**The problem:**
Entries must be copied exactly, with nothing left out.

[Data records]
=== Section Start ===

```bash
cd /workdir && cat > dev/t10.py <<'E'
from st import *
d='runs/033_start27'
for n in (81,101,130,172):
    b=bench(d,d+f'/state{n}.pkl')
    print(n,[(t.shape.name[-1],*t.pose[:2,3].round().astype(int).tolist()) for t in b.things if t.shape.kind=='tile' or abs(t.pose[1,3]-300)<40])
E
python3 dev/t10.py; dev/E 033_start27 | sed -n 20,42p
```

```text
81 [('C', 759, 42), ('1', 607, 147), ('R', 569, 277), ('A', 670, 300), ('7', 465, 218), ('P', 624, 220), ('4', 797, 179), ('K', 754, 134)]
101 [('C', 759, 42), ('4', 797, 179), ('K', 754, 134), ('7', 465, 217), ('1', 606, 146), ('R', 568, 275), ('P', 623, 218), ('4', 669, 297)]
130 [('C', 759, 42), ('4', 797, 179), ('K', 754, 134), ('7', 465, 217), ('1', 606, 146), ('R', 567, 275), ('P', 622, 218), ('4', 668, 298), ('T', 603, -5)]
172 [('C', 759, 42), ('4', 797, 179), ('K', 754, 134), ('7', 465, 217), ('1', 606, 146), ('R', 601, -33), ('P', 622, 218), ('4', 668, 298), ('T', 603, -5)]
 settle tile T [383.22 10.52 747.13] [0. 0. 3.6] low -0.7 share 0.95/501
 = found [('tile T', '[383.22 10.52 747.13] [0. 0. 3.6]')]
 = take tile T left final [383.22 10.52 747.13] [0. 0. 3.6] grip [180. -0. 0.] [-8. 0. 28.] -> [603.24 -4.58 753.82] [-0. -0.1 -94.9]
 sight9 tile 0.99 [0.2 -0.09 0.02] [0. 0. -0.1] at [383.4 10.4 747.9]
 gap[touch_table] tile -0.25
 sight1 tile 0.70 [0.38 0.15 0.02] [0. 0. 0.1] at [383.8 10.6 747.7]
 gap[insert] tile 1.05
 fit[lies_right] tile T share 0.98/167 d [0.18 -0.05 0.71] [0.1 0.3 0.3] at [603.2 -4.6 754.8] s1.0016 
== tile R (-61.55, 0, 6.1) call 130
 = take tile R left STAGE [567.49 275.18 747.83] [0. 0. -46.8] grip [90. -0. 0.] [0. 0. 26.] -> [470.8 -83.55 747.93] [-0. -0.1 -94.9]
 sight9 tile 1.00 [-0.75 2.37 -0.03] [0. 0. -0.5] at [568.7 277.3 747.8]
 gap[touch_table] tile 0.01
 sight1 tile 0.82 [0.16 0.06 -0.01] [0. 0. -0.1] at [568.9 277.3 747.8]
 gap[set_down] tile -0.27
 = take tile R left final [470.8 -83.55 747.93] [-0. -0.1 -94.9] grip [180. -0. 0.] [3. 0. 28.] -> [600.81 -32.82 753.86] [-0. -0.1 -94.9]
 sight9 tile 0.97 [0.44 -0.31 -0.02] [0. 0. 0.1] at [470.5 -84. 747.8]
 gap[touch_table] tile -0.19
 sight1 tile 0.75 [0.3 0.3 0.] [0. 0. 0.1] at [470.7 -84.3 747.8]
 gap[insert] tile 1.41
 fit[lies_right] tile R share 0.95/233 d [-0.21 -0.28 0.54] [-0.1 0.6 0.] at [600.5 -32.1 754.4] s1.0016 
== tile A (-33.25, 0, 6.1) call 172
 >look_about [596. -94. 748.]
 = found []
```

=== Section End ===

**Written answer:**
```bash
cd /workdir && cat > dev/t10.py <<'E'
from st import *
d='runs/033_start27'
for n in (81,101,130,172):
    b=bench(d,d+f'/state{n}.pkl')
    print(n,[(t.shape.name[-1],*t.pose[:2,3].round().astype(int).tolist()) for t in b.things if t.shape.kind=='tile' or abs(t.pose[1,3]-300)<40])
E
python3 dev/t10.py; dev/E 033_start27 | sed -n 20,42p
```

```text
81 [('C', 759, 42), ('1', 607, 147), ('R', 569, 277), ('A', 670, 300), ('7', 465, 218), ('P', 624, 220), ('4', 797, 179), ('K', 754, 134)]
101 [('C', 759, 42), ('4', 797, 179), ('K', 754, 134), ('7', 465, 217), ('1', 606, 146), ('R', 568, 275), ('P', 623, 218), ('4', 669, 297)]
130 [('C', 759, 42), ('4', 797, 179), ('K', 754, 134), ('7', 465, 217), ('1', 606, 146), ('R', 567, 275), ('P', 622, 218), ('4', 668, 298), ('T', 603, -5)]
172 [('C', 759, 42), ('4', 797, 179), ('K', 754, 134), ('7', 465, 217), ('1', 606, 146), ('R', 601, -33), ('P', 622, 218), ('4', 668, 298), ('T', 603, -5)]
 settle tile T [383.22 10.52 747.13] [0. 0. 3.6] low -0.7 share 0.95/501
 = found [('tile T', '[383.22 10.52 747.13] [0. 0. 3.6]')]
 = take tile T left final [383.22 10.52 747.13] [0. 0. 3.6] grip [180. -0. 0.] [-8. 0. 28.] -> [603.24 -4.58 753.82] [-0. -0.1 -94.9]
 sight9 tile 0.99 [0.2 -0.09 0.02] [0. 0. -0.1] at [383.4 10.4 747.9]
 gap[touch_table] tile -0.25
 sight1 tile 0.70 [0.38 0.15 0.02] [0. 0. 0.1] at [383.8 10.6 747.7]
 gap[insert] tile 1.05
 fit[lies_right] tile T share 0.98/167 d [0.18 -0.05 0.71] [0.1 0.3 0.3] at [603.2 -4.6 754.8] s1.0016 
== tile R (-61.55, 0, 6.1) call 130
 = take tile R left STAGE [567.49 275.18 747.83] [0. 0. -46.8] grip [90. -0. 0.] [0. 0. 26.] -> [470.8 -83.55 747.93] [-0. -0.1 -94.9]
 sight9 tile 1.00 [-0.75 2.37 -0.03] [0. 0. -0.5] at [568.7 277.3 747.8]
 gap[touch_table] tile 0.01
 sight1 tile 0.82 [0.16 0.06 -0.01] [0. 0. -0.1] at [568.9 277.3 747.8]
 gap[set_down] tile -0.27
 = take tile R left final [470.8 -83.55 747.93] [-0. -0.1 -94.9] grip [180. -0. 0.] [3. 0. 28.] -> [600.81 -32.82 753.86] [-0. -0.1 -94.9]
 sight9 tile 0.97 [0.44 -0.31 -0.02] [0. 0. 0.1] at [470.5 -84. 747.8]
 gap[touch_table] tile -0.19
 sight1 tile 0.75 [0.3 0.3 0.] [0. 0. 0.1] at [470.7 -84.3 747.8]
 gap[insert] tile 1.41
 fit[lies_right] tile R share 0.95/233 d [-0.21 -0.28 0.54] [-0.1 0.6 0.] at [600.5 -32.1 754.4] s1.0016 
== tile A (-33.25, 0, 6.1) call 172
 >look_about [596. -94. 748.]
 = found []
```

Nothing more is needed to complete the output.